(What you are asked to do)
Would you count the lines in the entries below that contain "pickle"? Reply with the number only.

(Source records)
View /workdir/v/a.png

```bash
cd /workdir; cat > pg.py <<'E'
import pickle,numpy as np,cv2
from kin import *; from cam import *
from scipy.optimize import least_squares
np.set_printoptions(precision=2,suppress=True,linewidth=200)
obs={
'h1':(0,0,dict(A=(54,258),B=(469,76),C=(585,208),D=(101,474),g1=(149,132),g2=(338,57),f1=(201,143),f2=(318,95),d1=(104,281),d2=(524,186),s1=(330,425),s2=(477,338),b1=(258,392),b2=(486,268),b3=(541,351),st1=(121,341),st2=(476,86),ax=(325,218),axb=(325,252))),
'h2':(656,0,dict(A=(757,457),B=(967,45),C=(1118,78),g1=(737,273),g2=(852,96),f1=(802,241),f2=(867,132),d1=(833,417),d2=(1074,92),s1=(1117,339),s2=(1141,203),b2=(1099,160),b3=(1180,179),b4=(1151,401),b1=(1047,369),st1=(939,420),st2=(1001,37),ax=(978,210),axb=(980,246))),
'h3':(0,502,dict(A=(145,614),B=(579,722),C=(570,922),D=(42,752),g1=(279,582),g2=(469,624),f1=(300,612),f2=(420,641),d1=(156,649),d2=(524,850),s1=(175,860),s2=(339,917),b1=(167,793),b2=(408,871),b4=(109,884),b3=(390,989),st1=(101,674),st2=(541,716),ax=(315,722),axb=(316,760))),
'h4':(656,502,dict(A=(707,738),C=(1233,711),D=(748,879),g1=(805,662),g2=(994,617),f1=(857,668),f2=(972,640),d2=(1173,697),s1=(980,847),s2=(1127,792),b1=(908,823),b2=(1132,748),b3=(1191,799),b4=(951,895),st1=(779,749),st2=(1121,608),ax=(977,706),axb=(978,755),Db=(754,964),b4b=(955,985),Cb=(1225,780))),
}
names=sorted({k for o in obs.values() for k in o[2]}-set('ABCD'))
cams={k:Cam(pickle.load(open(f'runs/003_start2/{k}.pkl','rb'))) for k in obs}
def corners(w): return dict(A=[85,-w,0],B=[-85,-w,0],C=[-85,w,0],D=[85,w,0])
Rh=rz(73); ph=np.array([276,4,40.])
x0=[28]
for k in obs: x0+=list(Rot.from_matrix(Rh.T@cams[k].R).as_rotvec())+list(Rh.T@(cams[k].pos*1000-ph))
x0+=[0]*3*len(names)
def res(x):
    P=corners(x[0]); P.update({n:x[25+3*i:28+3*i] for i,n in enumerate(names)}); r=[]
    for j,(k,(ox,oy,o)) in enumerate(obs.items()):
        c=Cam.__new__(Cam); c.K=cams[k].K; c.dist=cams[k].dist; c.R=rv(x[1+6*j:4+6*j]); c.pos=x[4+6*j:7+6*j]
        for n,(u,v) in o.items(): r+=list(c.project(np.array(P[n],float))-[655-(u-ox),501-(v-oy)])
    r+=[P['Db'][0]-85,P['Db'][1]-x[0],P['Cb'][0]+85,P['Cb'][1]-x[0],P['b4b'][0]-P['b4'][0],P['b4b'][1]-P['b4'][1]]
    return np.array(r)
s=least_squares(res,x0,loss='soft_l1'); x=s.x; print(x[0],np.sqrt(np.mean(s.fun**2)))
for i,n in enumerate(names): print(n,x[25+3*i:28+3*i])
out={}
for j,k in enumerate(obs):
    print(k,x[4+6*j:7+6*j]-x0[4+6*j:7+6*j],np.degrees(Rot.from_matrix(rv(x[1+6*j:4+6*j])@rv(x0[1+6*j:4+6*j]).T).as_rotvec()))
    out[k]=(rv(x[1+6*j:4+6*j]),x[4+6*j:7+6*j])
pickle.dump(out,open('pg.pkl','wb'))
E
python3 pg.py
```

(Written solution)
3